Tesla (NASDAQ:TSLA) stock soared 33.3% last week. Tesla CEO Elon Musk’s positive commentary around demand and production during the Q4 (fourth quarter) conference call gave the stock a significant boost. While TSLA stock recovered some of its lost ground, Vijay Rakesh of Mizuho Securities remains upbeat and sees further upside.
While economic uncertainty indicated a contraction in the automotive market in 2023, Musk highlighted that the company witnessed the strongest orders (the highest in its history) in January. He added that the company is seeing orders that are twice its production rate. Thanks to the high order volumes, the company slightly raised the price of its Model Y. Moreover, Musk expects demand to remain strong.
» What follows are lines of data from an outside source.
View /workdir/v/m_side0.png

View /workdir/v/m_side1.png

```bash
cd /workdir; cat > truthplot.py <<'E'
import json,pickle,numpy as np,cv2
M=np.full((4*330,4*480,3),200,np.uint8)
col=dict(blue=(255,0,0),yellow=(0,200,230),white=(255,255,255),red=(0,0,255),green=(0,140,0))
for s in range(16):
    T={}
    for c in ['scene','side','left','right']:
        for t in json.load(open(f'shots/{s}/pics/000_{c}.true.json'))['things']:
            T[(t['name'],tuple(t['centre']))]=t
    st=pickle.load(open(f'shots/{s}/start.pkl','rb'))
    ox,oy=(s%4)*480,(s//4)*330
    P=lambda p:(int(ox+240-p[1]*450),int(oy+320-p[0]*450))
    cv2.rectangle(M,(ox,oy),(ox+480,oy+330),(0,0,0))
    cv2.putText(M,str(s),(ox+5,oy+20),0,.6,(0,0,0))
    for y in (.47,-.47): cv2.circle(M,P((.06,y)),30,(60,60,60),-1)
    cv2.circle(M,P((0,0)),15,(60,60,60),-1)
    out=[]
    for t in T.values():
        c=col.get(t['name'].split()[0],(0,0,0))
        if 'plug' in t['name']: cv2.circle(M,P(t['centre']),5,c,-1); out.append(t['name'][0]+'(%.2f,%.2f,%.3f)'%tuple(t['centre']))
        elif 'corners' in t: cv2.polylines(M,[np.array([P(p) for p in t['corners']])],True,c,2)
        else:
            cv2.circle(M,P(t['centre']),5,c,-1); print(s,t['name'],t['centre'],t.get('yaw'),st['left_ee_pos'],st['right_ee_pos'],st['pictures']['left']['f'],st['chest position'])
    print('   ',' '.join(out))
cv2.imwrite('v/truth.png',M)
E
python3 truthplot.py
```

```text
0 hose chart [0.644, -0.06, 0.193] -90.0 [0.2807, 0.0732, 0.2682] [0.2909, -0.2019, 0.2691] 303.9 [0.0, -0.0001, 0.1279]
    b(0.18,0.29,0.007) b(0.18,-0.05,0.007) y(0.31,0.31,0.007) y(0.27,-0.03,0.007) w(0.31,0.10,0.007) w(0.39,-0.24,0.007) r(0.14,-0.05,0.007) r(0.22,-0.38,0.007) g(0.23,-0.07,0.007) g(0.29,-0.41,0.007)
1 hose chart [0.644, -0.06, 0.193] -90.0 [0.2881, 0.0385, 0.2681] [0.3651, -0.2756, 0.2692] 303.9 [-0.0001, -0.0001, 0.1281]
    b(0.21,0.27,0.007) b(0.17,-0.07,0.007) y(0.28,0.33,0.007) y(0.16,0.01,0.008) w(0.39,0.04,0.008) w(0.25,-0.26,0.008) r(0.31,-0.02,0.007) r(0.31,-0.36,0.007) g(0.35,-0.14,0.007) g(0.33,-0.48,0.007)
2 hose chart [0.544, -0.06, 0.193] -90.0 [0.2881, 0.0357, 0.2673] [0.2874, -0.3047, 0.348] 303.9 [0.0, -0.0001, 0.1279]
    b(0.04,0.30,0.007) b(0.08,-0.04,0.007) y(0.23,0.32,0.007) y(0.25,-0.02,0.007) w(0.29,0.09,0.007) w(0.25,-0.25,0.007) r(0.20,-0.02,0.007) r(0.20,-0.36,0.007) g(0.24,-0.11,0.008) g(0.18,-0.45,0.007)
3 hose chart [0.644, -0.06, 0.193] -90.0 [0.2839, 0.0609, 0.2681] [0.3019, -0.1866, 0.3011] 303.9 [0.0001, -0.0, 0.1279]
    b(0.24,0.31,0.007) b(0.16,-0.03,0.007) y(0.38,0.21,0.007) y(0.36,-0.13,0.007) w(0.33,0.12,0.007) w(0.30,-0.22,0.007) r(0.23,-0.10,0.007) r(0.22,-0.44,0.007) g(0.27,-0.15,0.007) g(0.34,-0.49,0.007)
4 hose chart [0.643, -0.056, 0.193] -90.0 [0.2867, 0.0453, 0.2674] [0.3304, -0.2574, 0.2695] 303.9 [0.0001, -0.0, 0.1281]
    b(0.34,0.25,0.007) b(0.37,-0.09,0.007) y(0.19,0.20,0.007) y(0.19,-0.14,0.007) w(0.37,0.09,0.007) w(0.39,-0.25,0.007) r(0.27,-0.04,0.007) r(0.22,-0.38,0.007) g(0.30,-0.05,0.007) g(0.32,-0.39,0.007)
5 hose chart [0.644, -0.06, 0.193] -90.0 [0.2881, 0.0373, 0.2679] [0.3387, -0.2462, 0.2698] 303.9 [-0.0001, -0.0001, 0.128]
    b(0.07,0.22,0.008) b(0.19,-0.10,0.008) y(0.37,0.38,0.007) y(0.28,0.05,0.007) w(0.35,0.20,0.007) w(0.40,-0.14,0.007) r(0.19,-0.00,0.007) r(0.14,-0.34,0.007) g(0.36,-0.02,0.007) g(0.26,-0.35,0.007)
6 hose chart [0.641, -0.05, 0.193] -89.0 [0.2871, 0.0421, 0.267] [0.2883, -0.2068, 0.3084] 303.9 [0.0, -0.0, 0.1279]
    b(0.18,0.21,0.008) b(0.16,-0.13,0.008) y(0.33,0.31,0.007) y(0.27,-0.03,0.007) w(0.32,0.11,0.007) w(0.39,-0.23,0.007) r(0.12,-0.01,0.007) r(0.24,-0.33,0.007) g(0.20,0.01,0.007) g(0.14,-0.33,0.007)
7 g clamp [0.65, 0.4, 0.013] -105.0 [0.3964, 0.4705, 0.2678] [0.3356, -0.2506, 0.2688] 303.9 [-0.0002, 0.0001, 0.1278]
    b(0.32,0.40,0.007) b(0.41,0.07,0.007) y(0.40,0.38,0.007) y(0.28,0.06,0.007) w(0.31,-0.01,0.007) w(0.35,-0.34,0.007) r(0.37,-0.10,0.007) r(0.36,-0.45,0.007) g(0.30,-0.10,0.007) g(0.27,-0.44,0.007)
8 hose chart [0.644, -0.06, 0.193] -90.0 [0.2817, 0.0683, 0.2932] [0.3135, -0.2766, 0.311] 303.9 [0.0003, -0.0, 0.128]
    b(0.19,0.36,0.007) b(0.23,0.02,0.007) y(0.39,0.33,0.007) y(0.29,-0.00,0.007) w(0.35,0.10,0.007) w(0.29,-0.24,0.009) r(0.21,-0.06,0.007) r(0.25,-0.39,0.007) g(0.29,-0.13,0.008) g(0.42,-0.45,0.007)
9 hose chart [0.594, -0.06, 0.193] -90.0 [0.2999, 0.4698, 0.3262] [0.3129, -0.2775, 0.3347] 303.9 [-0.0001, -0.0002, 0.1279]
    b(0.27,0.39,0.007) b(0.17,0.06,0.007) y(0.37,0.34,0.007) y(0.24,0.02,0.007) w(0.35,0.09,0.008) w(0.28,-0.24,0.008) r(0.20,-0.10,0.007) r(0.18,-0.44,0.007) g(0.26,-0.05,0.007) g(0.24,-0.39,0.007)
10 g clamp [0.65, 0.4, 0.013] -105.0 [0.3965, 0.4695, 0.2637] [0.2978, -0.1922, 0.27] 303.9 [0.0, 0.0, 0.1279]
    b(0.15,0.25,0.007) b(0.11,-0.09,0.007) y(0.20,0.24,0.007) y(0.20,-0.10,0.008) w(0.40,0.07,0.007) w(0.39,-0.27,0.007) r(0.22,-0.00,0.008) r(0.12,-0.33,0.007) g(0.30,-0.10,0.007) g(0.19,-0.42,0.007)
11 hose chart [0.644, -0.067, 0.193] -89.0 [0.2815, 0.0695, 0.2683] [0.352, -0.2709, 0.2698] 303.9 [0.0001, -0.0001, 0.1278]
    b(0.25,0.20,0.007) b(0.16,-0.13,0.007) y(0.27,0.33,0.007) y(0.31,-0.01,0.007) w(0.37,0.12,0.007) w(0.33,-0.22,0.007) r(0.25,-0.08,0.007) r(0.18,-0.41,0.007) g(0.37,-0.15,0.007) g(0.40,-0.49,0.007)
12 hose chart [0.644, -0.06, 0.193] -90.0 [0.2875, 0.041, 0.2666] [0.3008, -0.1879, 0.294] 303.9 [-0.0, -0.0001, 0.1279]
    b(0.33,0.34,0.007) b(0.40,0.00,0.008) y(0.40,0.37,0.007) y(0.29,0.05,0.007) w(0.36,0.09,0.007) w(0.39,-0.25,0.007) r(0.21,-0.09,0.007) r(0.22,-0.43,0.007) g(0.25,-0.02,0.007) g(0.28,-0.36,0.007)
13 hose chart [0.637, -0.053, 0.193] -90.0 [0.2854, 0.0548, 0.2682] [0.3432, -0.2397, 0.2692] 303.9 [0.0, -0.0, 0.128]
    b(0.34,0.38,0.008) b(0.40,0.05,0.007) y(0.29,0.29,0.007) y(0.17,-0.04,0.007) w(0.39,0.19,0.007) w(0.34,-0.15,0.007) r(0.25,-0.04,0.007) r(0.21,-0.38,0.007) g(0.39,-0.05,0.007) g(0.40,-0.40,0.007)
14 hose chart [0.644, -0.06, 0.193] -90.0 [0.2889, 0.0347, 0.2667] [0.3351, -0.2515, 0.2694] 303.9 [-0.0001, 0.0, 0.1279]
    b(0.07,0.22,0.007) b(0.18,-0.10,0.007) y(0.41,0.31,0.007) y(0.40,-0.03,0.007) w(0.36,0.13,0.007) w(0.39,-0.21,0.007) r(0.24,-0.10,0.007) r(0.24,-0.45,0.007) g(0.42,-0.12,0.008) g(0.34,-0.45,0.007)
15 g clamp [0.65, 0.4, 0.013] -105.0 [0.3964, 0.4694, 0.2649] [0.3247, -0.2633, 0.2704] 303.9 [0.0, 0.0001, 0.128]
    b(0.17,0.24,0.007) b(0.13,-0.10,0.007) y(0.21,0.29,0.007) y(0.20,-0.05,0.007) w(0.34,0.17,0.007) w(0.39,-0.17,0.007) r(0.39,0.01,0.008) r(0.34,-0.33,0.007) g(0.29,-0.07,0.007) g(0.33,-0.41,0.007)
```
Additionally, Tesla will likely benefit from the increase in production and margin expansion. Tesla rolled out production guidance of 1.8 million vehicles for 2023 (with a potential for 2 million vehicles). Meanwhile, its operating margin will likely benefit from operating leverage.
Taking note of Tesla’s leadership position in the EV market and strong profitability, Rakesh said, “we continue to see TSLA as a global leader in EV (~17% C22E share) with industry leading margins and a long-term 50% CAGR production target intact, as we see secular EVs growing at a ~30%+ 10Y CAGR.”
Even though the five-star analyst is bullish about Tesla stock, he sees weak consumer spending and affordability as near-term headwinds. Nevertheless, his price target of $250 implies a further upside of 40.53% in Tesla stock based on the closing price of $177.90 on January 27.
Will Tesla Stock Go Up in 2023?
Tesla stock has gained over 44% year-to-date. Moreover, the majority of analysts remain bullish about its prospects. TSLA stock has received 20 Buy, seven Hold, and three Sell recommendations for a Moderate Buy consensus rating on TipRanks. Meanwhile, analysts’ price target of $191.37 implies an upside of 7.57%.
Bottom Line
Tesla’s market leadership and strong demand position it well to deliver solid sales in 2023. Moreover, its ability to expand operating margins by introducing lower-cost models, more-efficient factories, and operating leverage bodes well for profitability. However, economic uncertainty may continue to be a short-term drag.